Ничего себе поворот.
– Ну слушай, – говорю я. – Ничего само не случается. Ты же старый опытный жрец, и духов на своем веку заклял больше, чем я откусил голов любителям нас заклинать. Должен бы понимать, что если хочешь получить в свое распоряжение самую долгую ночь, сперва надо меня умилостивить…
– Чего-о-о? – изумленно спрашивает Стефан.
– Умилостивить, – твердо повторяю я. – Соорудить мне алтарь, принести какие-нибудь стоящие жертвы. Не обязательно, кстати, кровавые, младенцев и девственниц настоятельно рекомендую пощадить, я их совершенно точно не ем.
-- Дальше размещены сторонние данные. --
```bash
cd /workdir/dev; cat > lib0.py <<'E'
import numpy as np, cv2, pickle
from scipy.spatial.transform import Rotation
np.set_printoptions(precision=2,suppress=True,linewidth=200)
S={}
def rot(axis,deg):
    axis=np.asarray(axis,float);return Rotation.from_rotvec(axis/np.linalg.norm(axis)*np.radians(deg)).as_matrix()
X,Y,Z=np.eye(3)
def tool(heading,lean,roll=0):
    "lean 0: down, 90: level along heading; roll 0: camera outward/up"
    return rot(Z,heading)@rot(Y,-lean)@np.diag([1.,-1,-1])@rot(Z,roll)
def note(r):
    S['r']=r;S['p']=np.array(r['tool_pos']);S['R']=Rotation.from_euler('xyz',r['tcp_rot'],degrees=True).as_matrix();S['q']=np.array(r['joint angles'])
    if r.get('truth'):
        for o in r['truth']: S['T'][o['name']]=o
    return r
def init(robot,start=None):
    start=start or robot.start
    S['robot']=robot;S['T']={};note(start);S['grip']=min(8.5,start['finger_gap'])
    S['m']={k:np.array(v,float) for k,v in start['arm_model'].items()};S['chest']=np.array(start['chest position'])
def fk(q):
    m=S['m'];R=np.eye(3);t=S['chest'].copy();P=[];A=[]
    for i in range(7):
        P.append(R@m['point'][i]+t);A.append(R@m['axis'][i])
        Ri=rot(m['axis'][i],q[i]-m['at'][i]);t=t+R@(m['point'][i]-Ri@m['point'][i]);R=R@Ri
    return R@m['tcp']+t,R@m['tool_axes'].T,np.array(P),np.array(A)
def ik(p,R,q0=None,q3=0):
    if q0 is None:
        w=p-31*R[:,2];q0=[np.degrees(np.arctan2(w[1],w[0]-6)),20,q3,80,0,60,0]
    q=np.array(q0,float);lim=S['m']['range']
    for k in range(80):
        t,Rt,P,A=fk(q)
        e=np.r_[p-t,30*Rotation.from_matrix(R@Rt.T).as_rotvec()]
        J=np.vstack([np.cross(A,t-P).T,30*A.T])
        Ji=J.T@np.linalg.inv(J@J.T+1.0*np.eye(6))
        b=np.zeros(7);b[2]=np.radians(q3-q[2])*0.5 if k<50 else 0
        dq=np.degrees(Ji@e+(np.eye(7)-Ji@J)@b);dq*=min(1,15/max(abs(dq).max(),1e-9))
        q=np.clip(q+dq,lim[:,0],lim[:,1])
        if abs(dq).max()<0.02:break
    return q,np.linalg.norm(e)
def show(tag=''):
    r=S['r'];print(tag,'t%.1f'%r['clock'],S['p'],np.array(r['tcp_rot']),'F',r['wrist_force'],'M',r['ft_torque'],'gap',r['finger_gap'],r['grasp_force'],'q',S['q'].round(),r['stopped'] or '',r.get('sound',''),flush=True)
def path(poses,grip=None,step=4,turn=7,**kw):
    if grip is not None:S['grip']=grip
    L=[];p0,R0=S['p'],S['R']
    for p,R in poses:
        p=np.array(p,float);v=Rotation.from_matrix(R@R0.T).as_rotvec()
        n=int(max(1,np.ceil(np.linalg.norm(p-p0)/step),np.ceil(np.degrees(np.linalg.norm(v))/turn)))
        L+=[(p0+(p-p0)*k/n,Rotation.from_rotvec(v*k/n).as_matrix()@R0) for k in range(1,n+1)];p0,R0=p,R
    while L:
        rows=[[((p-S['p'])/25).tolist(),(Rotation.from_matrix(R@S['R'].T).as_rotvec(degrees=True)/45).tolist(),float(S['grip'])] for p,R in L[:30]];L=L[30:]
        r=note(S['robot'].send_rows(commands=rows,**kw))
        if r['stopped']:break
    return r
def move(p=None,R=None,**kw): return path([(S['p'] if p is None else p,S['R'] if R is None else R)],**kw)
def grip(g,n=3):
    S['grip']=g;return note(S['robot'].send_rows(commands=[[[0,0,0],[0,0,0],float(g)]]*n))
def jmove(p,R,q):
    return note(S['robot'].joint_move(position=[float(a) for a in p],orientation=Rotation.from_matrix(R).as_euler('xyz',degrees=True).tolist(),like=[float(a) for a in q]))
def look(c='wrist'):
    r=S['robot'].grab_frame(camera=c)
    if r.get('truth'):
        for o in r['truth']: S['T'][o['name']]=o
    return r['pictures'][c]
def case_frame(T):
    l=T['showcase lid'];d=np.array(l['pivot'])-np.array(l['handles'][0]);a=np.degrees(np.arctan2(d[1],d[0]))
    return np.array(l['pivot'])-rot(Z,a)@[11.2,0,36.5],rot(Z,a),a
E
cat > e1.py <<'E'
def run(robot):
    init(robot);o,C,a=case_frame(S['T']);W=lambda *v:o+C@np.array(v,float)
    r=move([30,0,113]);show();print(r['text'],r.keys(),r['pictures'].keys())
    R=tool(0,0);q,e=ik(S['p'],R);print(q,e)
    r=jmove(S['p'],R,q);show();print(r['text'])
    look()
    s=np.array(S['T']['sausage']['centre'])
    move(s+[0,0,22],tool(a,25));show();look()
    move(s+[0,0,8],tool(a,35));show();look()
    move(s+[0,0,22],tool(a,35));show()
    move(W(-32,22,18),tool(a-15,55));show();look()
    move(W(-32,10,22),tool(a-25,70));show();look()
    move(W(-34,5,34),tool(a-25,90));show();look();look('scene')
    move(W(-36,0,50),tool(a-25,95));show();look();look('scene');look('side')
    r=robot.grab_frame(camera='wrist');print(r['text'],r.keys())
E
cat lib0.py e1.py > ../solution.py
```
Можешь ограничиться занзибарскими кофейными зернами и грушевым коньяком.
– Губа не дура, – уважительно замечает Тони, специально ради такого дела прекратив громыхать шейкером.
– Еще можно сыру нарезать, – почти помимо воли добавляю я, только сейчас осознав, как зверски проголодался. – И слушай, камлать так камлать! Пиццу от Юргиса и Дракона, парочку отбивных, русский капустный пирог из той, ты ее точно знаешь, кофейни на Траку, селедку, обязательно с луком и черным хлебом, нет, лучше две селедки, щучьи котлеты, на худой конец, омлет с ветчиной и сыром, я непривередливый дух, а еще…
– С тобой все ясно, – резюмирует Стефан. – Покормите его кто-нибудь, иначе, не ровен час, сюда начнут сползаться привороженные этим типом продукты из ближайших ресторанов и супермаркетов, а потом и с окраин подтянутся; звучит, понимаю, совсем неплохо, но поверьте мне на слово, погибнуть под грудами сырокопченых колбас, захлебнувшись салатной заправкой – не такое большое удовольствие, как может показаться на голодный желудок. Причем мне же потом с утра пораньше всех вас воскрешать и еще разбираться с загадочными хищениями на продуктовых складах – нет уж, увольте! Драмы такого масштаба проще предотвращать, чем расхлебывать их последствия.